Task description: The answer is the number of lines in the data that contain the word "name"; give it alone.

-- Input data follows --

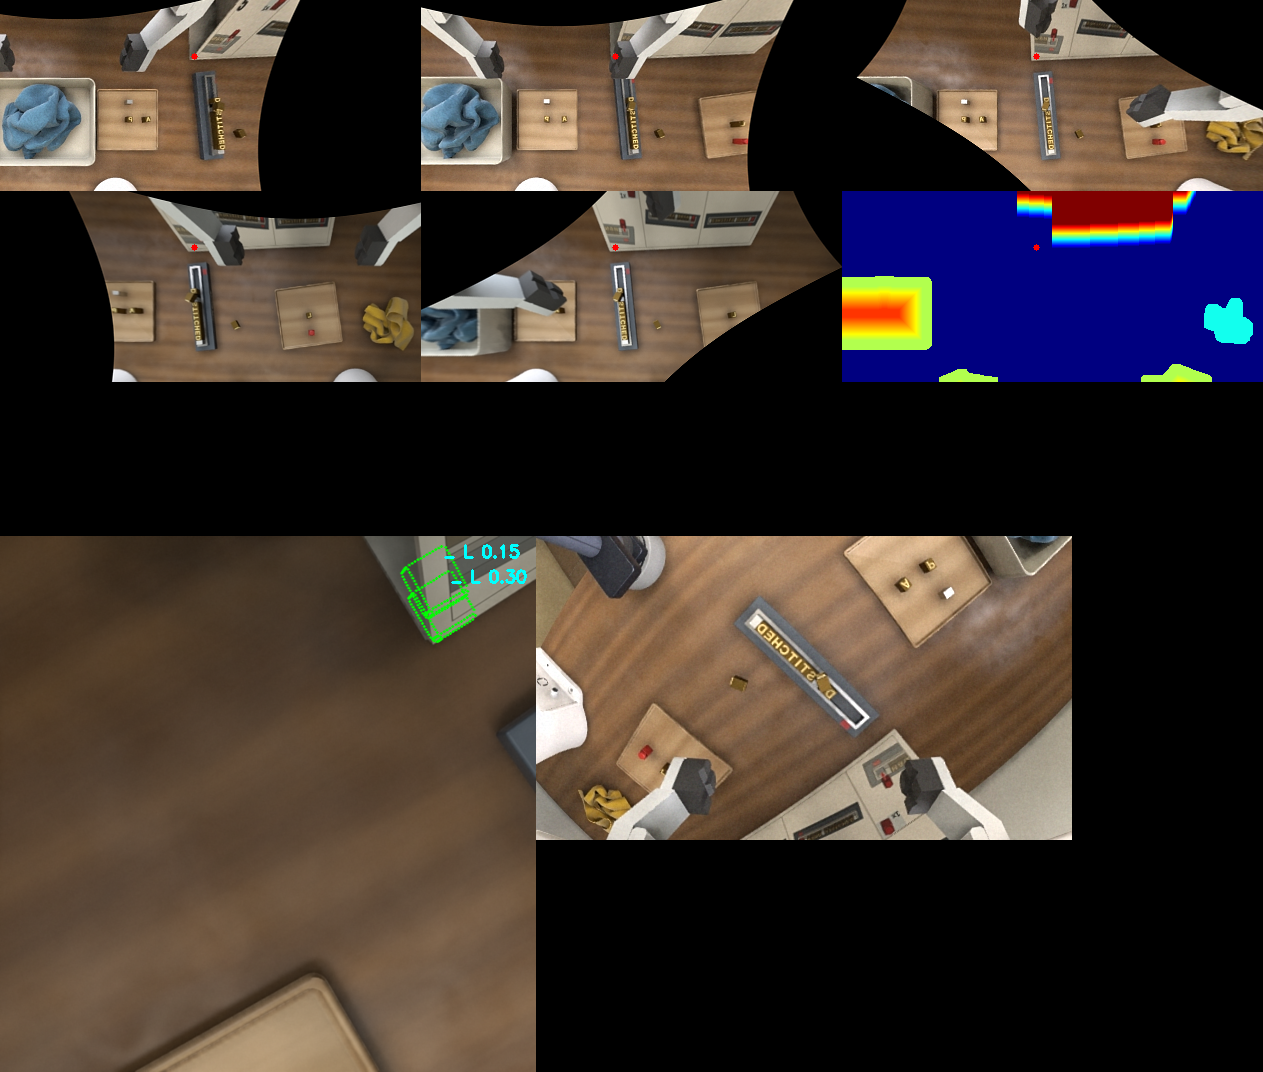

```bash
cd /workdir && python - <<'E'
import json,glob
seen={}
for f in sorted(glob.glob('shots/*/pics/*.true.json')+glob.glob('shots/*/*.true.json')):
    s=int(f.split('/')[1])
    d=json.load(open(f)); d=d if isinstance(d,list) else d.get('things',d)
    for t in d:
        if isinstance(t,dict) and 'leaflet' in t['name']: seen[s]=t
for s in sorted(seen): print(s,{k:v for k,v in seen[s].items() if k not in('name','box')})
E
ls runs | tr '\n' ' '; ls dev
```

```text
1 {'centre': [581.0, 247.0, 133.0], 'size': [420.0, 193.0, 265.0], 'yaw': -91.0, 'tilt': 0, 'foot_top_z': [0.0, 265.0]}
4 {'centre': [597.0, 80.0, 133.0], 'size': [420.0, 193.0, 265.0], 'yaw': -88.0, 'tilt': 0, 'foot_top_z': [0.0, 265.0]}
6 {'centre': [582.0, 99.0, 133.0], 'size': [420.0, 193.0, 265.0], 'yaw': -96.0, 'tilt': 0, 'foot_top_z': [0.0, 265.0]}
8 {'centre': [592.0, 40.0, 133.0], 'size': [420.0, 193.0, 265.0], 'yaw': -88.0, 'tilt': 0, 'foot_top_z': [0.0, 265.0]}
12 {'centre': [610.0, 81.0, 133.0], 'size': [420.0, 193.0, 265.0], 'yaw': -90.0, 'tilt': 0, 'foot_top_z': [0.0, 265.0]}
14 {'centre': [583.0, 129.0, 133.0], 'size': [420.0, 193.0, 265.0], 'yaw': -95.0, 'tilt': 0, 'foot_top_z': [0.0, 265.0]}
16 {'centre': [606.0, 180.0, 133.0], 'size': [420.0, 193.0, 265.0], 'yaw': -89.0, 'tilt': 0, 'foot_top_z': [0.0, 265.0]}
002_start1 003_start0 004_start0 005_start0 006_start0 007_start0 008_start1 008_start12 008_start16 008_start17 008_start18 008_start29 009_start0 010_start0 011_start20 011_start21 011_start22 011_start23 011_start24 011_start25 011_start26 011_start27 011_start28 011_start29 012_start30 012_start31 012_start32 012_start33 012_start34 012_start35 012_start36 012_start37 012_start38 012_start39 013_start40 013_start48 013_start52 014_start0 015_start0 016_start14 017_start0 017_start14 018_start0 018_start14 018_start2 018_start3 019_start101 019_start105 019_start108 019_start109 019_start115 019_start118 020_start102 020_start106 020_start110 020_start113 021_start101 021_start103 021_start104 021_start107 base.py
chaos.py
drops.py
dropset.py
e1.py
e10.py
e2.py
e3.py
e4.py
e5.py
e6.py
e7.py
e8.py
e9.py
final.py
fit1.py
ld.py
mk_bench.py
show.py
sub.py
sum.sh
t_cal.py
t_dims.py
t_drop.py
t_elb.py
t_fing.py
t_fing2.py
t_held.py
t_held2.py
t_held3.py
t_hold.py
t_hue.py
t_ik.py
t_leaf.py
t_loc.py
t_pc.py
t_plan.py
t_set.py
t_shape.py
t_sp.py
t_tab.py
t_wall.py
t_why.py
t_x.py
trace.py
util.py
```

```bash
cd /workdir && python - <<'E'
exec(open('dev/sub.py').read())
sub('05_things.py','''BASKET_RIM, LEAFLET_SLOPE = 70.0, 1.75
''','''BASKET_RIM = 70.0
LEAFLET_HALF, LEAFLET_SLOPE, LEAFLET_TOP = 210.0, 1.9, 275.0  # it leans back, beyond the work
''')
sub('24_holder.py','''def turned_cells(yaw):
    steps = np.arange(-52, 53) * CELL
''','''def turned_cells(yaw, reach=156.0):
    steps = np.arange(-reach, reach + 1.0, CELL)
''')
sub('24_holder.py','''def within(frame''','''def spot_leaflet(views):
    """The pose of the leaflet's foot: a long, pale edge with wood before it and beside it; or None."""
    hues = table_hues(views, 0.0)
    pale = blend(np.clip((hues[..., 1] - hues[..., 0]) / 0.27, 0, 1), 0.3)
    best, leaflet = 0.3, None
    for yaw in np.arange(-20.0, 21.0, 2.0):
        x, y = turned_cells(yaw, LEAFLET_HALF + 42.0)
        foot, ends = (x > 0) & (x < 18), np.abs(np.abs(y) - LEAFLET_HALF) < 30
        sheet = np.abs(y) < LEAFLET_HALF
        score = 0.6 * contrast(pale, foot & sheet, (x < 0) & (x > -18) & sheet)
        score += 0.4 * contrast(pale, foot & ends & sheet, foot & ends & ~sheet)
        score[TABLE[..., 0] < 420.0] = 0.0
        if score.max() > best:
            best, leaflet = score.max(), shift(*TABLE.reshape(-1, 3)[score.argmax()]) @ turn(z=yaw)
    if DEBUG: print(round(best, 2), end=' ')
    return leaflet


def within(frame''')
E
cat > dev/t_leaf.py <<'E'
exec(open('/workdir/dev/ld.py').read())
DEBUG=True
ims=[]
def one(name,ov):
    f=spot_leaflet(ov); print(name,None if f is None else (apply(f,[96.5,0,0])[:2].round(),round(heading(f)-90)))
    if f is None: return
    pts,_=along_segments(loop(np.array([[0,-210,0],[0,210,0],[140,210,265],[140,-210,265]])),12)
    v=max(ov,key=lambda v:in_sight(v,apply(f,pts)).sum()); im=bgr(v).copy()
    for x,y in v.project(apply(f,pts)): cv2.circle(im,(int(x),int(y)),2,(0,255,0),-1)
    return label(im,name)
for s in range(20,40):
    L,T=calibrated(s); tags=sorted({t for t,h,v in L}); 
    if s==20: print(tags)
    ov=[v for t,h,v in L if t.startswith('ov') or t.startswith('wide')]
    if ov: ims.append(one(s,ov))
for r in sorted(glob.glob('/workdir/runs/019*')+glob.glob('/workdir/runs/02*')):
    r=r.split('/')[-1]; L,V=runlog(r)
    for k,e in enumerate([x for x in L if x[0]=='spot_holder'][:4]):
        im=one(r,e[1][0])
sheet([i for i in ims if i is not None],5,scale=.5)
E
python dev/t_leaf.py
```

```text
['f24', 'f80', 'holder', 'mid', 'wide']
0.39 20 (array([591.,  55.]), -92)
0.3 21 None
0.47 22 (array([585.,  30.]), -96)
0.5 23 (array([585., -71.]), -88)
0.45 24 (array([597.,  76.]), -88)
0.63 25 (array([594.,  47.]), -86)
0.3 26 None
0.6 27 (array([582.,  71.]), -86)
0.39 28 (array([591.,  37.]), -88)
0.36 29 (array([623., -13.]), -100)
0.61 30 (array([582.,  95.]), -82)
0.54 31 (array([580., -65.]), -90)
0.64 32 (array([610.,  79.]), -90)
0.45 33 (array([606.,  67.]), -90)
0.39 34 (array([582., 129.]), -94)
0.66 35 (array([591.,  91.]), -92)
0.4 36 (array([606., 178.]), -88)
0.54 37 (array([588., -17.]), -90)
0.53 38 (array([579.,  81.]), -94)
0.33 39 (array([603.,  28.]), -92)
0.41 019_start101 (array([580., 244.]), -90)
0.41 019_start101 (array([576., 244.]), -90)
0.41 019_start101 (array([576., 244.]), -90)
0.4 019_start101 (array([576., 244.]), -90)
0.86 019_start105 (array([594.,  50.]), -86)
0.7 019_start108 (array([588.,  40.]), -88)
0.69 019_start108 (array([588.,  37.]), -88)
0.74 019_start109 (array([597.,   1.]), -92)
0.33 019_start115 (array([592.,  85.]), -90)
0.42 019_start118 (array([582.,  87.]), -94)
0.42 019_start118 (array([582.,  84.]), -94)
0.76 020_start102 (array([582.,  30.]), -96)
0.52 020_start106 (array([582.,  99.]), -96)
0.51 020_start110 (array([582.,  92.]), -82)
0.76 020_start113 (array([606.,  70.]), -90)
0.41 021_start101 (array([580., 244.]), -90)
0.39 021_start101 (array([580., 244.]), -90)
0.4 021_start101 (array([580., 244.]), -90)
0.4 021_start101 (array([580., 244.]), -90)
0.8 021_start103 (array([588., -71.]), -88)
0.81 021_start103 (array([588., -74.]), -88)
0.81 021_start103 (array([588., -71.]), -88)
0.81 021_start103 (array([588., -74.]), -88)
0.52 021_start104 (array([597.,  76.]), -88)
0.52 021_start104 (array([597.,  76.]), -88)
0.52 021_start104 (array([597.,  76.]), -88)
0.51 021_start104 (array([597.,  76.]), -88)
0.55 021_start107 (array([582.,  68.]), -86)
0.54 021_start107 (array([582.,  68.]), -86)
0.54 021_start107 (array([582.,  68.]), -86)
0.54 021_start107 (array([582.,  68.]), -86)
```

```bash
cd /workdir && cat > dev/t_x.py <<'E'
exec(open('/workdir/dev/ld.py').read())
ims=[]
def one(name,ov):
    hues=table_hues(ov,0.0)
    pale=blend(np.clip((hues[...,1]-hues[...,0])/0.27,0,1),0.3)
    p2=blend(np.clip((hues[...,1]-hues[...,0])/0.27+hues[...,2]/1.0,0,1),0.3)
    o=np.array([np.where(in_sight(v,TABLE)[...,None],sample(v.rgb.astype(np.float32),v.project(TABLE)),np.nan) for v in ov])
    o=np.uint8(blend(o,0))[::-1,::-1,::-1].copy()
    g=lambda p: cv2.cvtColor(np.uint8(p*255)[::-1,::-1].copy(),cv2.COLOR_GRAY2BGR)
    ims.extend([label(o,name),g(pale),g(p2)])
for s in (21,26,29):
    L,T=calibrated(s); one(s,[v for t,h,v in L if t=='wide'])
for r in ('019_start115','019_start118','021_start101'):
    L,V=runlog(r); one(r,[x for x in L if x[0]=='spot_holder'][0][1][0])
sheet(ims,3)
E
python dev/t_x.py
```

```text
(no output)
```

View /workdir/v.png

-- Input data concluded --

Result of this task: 7